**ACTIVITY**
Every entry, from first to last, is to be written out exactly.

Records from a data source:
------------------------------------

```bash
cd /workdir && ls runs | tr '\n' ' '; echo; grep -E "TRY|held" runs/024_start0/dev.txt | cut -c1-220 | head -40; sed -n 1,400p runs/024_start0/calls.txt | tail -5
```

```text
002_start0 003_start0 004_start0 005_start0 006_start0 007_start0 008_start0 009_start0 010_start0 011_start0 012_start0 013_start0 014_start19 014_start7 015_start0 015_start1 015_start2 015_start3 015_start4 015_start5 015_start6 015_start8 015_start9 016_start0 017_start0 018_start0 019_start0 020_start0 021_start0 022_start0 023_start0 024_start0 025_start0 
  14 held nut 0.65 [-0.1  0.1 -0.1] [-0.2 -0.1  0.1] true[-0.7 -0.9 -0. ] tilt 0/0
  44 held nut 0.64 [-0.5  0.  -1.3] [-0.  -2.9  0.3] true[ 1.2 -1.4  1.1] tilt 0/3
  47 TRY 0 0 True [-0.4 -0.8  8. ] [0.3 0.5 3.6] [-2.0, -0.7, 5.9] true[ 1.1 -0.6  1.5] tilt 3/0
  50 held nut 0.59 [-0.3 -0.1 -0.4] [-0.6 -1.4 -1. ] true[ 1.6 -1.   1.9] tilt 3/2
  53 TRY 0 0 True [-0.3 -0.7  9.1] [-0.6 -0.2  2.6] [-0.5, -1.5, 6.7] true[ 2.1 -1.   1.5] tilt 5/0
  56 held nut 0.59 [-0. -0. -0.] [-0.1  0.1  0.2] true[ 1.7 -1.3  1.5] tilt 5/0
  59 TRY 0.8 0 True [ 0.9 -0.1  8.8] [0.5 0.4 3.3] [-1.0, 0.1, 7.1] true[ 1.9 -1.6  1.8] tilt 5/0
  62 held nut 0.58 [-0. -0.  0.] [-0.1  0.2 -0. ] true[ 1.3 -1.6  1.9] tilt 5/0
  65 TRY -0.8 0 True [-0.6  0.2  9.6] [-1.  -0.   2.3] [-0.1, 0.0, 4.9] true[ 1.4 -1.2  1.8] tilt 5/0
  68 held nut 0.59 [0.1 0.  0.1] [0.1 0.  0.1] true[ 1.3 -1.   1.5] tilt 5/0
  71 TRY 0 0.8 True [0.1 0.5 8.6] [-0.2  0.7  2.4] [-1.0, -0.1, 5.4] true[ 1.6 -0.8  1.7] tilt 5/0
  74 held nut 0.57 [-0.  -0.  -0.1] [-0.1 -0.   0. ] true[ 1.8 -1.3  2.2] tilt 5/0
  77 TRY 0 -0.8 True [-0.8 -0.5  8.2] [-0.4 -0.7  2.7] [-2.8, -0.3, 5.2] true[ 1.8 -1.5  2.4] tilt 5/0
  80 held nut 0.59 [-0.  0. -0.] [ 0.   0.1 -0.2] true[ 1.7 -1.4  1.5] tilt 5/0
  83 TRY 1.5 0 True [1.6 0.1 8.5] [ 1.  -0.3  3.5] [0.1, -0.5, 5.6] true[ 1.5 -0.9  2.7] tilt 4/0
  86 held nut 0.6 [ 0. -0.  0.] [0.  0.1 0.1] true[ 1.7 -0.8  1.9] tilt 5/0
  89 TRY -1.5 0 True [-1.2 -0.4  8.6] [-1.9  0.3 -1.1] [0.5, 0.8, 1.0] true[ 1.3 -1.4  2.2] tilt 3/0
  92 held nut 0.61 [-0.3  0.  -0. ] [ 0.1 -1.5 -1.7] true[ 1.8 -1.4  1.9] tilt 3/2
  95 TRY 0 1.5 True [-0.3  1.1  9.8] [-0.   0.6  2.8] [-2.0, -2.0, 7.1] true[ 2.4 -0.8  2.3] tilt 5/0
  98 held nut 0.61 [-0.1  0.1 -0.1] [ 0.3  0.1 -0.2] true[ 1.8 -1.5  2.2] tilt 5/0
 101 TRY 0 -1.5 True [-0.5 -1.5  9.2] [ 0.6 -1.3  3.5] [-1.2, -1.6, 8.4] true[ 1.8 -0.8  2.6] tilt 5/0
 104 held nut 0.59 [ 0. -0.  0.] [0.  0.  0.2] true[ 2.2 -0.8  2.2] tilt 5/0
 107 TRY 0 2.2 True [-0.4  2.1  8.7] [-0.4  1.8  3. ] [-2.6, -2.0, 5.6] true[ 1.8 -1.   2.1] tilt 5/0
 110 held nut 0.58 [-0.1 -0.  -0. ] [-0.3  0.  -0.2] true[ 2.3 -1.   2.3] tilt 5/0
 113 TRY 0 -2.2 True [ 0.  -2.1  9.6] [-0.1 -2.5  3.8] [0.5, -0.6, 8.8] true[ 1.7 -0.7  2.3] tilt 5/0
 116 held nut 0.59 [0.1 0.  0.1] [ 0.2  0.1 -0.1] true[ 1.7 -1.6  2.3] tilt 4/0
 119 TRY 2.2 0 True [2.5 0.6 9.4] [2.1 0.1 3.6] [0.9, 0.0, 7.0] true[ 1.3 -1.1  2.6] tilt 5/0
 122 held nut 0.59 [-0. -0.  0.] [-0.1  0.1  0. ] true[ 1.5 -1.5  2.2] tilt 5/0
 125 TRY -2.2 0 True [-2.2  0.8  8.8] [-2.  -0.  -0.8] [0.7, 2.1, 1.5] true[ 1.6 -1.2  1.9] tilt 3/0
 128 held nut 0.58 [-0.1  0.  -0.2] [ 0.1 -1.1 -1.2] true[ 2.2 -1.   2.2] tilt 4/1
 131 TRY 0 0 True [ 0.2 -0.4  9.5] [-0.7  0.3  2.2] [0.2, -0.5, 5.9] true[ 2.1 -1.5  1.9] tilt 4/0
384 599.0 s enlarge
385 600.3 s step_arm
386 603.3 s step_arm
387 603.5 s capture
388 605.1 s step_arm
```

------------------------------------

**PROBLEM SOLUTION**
```bash
cd /workdir && ls runs | tr '\n' ' '; echo; grep -E "TRY|held" runs/024_start0/dev.txt | cut -c1-220 | head -40; sed -n 1,400p runs/024_start0/calls.txt | tail -5
```

```text
002_start0 003_start0 004_start0 005_start0 006_start0 007_start0 008_start0 009_start0 010_start0 011_start0 012_start0 013_start0 014_start19 014_start7 015_start0 015_start1 015_start2 015_start3 015_start4 015_start5 015_start6 015_start8 015_start9 016_start0 017_start0 018_start0 019_start0 020_start0 021_start0 022_start0 023_start0 024_start0 025_start0 
  14 held nut 0.65 [-0.1  0.1 -0.1] [-0.2 -0.1  0.1] true[-0.7 -0.9 -0. ] tilt 0/0
  44 held nut 0.64 [-0.5  0.  -1.3] [-0.  -2.9  0.3] true[ 1.2 -1.4  1.1] tilt 0/3
  47 TRY 0 0 True [-0.4 -0.8  8. ] [0.3 0.5 3.6] [-2.0, -0.7, 5.9] true[ 1.1 -0.6  1.5] tilt 3/0
  50 held nut 0.59 [-0.3 -0.1 -0.4] [-0.6 -1.4 -1. ] true[ 1.6 -1.   1.9] tilt 3/2
  53 TRY 0 0 True [-0.3 -0.7  9.1] [-0.6 -0.2  2.6] [-0.5, -1.5, 6.7] true[ 2.1 -1.   1.5] tilt 5/0
  56 held nut 0.59 [-0. -0. -0.] [-0.1  0.1  0.2] true[ 1.7 -1.3  1.5] tilt 5/0
  59 TRY 0.8 0 True [ 0.9 -0.1  8.8] [0.5 0.4 3.3] [-1.0, 0.1, 7.1] true[ 1.9 -1.6  1.8] tilt 5/0
  62 held nut 0.58 [-0. -0.  0.] [-0.1  0.2 -0. ] true[ 1.3 -1.6  1.9] tilt 5/0
  65 TRY -0.8 0 True [-0.6  0.2  9.6] [-1.  -0.   2.3] [-0.1, 0.0, 4.9] true[ 1.4 -1.2  1.8] tilt 5/0
  68 held nut 0.59 [0.1 0.  0.1] [0.1 0.  0.1] true[ 1.3 -1.   1.5] tilt 5/0
  71 TRY 0 0.8 True [0.1 0.5 8.6] [-0.2  0.7  2.4] [-1.0, -0.1, 5.4] true[ 1.6 -0.8  1.7] tilt 5/0
  74 held nut 0.57 [-0.  -0.  -0.1] [-0.1 -0.   0. ] true[ 1.8 -1.3  2.2] tilt 5/0
  77 TRY 0 -0.8 True [-0.8 -0.5  8.2] [-0.4 -0.7  2.7] [-2.8, -0.3, 5.2] true[ 1.8 -1.5  2.4] tilt 5/0
  80 held nut 0.59 [-0.  0. -0.] [ 0.   0.1 -0.2] true[ 1.7 -1.4  1.5] tilt 5/0
  83 TRY 1.5 0 True [1.6 0.1 8.5] [ 1.  -0.3  3.5] [0.1, -0.5, 5.6] true[ 1.5 -0.9  2.7] tilt 4/0
  86 held nut 0.6 [ 0. -0.  0.] [0.  0.1 0.1] true[ 1.7 -0.8  1.9] tilt 5/0
  89 TRY -1.5 0 True [-1.2 -0.4  8.6] [-1.9  0.3 -1.1] [0.5, 0.8, 1.0] true[ 1.3 -1.4  2.2] tilt 3/0
  92 held nut 0.61 [-0.3  0.  -0. ] [ 0.1 -1.5 -1.7] true[ 1.8 -1.4  1.9] tilt 3/2
  95 TRY 0 1.5 True [-0.3  1.1  9.8] [-0.   0.6  2.8] [-2.0, -2.0, 7.1] true[ 2.4 -0.8  2.3] tilt 5/0
  98 held nut 0.61 [-0.1  0.1 -0.1] [ 0.3  0.1 -0.2] true[ 1.8 -1.5  2.2] tilt 5/0
 101 TRY 0 -1.5 True [-0.5 -1.5  9.2] [ 0.6 -1.3  3.5] [-1.2, -1.6, 8.4] true[ 1.8 -0.8  2.6] tilt 5/0
 104 held nut 0.59 [ 0. -0.  0.] [0.  0.  0.2] true[ 2.2 -0.8  2.2] tilt 5/0
 107 TRY 0 2.2 True [-0.4  2.1  8.7] [-0.4  1.8  3. ] [-2.6, -2.0, 5.6] true[ 1.8 -1.   2.1] tilt 5/0
 110 held nut 0.58 [-0.1 -0.  -0. ] [-0.3  0.  -0.2] true[ 2.3 -1.   2.3] tilt 5/0
 113 TRY 0 -2.2 True [ 0.  -2.1  9.6] [-0.1 -2.5  3.8] [0.5, -0.6, 8.8] true[ 1.7 -0.7  2.3] tilt 5/0
 116 held nut 0.59 [0.1 0.  0.1] [ 0.2  0.1 -0.1] true[ 1.7 -1.6  2.3] tilt 4/0
 119 TRY 2.2 0 True [2.5 0.6 9.4] [2.1 0.1 3.6] [0.9, 0.0, 7.0] true[ 1.3 -1.1  2.6] tilt 5/0
 122 held nut 0.59 [-0. -0.  0.] [-0.1  0.1  0. ] true[ 1.5 -1.5  2.2] tilt 5/0
 125 TRY -2.2 0 True [-2.2  0.8  8.8] [-2.  -0.  -0.8] [0.7, 2.1, 1.5] true[ 1.6 -1.2  1.9] tilt 3/0
 128 held nut 0.58 [-0.1  0.  -0.2] [ 0.1 -1.1 -1.2] true[ 2.2 -1.   2.2] tilt 4/1
 131 TRY 0 0 True [ 0.2 -0.4  9.5] [-0.7  0.3  2.2] [0.2, -0.5, 5.9] true[ 2.1 -1.5  1.9] tilt 4/0
384 599.0 s enlarge
385 600.3 s step_arm
386 603.3 s step_arm
387 603.5 s capture
388 605.1 s step_arm
```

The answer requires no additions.